Jakarta - baliberkabar.id | Berita pemagaran laut semakin memicu opini negatif di kalangan masyarakat dan memunculkan gelombang protes keras dari para nelayan setempat.
Bahkan para petinggi negara, politisi, akademisi, hingga media pun telah turun tangan dan menyampaikan pandangan masing-masing, yang kini berkembang menjadi perdebatan serius.
Ke manakah arah hukum dan status hukum jika ditemukan pelanggaran serius?
Pemasangan pagar laut di kawasan Tangerang disinyalir akan menjadi pemicu awal dimulainya proyek reklamasi di wilayah tersebut.
Langkah ini telah menimbulkan gelombang protes keras dari para nelayan setempat, yang merasa dirugikan dan terancam mata pencaharian mereka. Mereka mengutarakan kekhawatiran bahwa akses ke laut terganggu, menghambat aktivitas penangkapan ikan yang merupakan sumber penghidupan utama bagi banyak dari mereka.

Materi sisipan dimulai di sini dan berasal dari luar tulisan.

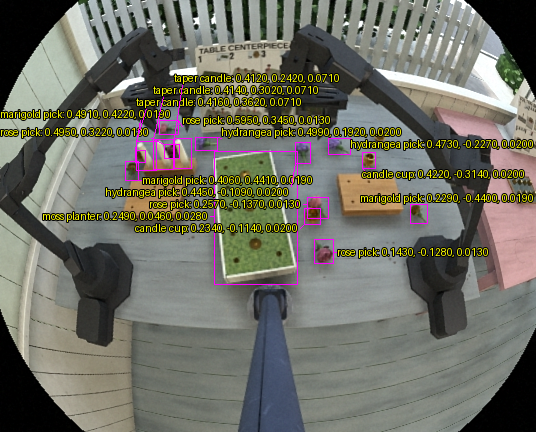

Peristiwa ini juga memicu polemik serta perdebatan luas mengenai dampak lingkungan dan sosial dari reklamasi.
Hal ini turut mendorong Sekjen Fast Respon Nusantara, Dian Surahman, untuk angkat bicara.
"Pemasangan pagar laut tersebut menjadi sorotan serius, terutama bagi nelayan setempat yang merasa dirugikan secara langsung. Itulah yang menjadi keluhan utama para nelayan," ujar Sekjen FRN, Dian Surahman kepada awak media ini saat diminta pandangannya terkait pagar laut, Senin (20/1/2025).
Sekjen mengecam keras polemik ini, menyoroti lemahnya respons pemerintah dalam menanggapi persoalan tersebut. Ia mendesak agar pihak-pihak yang terlibat dalam kegiatan ilegal segera ditindak tegas.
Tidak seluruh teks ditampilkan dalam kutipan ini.